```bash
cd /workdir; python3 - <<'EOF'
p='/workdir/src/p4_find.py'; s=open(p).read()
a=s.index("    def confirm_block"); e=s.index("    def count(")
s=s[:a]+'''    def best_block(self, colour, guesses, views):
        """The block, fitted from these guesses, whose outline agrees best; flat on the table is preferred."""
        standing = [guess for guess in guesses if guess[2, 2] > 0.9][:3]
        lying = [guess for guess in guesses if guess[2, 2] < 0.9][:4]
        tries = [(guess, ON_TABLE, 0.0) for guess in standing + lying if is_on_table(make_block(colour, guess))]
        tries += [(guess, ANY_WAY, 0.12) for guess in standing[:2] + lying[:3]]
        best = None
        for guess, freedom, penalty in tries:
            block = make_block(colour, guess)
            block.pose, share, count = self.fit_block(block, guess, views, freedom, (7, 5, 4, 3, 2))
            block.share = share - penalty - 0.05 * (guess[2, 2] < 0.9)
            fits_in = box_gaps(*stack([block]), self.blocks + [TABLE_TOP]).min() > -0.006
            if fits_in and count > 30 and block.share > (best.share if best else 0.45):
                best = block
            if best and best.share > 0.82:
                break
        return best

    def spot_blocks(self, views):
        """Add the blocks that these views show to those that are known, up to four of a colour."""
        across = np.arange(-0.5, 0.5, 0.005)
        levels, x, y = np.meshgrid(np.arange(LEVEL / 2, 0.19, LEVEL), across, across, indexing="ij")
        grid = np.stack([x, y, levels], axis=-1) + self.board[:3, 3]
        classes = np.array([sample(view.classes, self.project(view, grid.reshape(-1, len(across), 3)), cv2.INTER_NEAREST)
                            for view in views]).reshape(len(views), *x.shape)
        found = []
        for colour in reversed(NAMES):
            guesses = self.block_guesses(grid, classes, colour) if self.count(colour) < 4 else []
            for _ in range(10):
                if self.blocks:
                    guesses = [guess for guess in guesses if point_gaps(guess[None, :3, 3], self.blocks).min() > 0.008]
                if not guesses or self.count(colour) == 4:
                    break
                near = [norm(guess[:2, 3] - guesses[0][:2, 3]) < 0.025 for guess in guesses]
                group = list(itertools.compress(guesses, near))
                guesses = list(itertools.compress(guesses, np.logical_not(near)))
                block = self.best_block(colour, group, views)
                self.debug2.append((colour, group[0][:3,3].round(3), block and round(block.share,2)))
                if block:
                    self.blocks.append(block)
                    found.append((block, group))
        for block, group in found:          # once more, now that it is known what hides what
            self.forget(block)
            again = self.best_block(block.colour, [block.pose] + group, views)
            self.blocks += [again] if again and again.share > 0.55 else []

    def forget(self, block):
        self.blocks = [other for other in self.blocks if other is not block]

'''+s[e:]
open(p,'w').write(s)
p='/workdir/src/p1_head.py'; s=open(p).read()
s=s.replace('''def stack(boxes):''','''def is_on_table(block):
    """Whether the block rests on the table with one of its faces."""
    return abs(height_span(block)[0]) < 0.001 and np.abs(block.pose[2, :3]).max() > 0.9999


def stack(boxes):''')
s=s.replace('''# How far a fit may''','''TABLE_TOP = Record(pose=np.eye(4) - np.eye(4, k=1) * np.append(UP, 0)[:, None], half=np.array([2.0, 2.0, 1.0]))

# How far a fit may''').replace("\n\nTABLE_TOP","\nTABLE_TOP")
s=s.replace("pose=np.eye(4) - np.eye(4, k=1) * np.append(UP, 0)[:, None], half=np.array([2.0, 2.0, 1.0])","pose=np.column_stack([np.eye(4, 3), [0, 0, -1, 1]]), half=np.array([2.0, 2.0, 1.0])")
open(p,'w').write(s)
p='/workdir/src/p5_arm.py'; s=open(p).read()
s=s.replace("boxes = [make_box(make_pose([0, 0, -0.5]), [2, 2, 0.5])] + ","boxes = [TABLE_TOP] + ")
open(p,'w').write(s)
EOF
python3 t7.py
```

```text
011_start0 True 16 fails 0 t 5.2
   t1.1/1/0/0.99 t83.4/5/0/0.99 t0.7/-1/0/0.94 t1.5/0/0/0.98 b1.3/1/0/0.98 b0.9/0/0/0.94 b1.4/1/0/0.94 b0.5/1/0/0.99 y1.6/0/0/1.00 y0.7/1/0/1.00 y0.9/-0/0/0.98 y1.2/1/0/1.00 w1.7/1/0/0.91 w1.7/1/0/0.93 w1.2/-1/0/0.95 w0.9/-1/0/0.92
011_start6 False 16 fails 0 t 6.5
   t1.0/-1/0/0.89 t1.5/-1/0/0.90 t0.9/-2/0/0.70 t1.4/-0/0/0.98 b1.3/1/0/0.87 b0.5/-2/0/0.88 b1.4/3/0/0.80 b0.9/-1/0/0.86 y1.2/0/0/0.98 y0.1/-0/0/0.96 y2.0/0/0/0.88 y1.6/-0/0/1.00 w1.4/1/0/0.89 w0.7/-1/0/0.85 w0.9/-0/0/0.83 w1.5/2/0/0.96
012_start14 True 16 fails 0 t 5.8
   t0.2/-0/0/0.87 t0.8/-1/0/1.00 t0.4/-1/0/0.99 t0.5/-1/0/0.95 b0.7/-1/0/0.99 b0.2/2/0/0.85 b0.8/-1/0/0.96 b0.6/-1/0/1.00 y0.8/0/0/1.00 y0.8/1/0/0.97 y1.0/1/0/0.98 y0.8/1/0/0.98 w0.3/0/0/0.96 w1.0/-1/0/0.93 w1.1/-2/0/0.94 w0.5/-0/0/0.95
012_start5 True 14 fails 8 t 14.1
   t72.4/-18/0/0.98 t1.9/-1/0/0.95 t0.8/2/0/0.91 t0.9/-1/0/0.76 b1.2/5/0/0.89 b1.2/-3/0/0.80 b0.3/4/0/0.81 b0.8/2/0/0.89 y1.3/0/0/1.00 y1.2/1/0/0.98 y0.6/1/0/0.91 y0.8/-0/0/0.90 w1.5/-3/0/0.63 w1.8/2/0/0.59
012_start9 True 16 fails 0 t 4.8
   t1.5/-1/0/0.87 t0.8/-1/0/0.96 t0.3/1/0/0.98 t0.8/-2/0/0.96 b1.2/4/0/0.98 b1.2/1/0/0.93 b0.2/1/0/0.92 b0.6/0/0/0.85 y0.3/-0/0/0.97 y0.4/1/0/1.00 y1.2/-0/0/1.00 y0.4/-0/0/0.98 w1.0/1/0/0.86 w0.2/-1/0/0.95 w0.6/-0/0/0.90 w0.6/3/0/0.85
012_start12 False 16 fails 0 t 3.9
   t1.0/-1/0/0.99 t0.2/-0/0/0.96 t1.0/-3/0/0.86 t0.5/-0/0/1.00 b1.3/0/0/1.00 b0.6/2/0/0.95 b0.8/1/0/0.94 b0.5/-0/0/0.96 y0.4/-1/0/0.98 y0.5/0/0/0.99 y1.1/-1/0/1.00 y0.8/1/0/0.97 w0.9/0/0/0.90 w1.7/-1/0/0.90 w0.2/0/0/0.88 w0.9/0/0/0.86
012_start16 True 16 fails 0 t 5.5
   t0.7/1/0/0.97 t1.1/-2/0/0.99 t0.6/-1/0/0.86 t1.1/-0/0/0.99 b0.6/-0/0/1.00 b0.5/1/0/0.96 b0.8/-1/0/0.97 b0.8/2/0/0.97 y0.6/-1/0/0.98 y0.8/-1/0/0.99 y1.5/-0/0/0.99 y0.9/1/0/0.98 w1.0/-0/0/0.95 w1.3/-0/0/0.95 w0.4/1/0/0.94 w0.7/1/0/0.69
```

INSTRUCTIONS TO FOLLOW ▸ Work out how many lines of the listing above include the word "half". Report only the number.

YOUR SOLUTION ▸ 2